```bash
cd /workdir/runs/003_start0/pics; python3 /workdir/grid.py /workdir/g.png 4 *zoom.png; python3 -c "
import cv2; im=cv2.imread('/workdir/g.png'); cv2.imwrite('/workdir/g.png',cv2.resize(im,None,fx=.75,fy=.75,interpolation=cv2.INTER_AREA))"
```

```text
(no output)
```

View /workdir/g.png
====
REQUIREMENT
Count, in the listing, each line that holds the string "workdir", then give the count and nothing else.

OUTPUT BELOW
3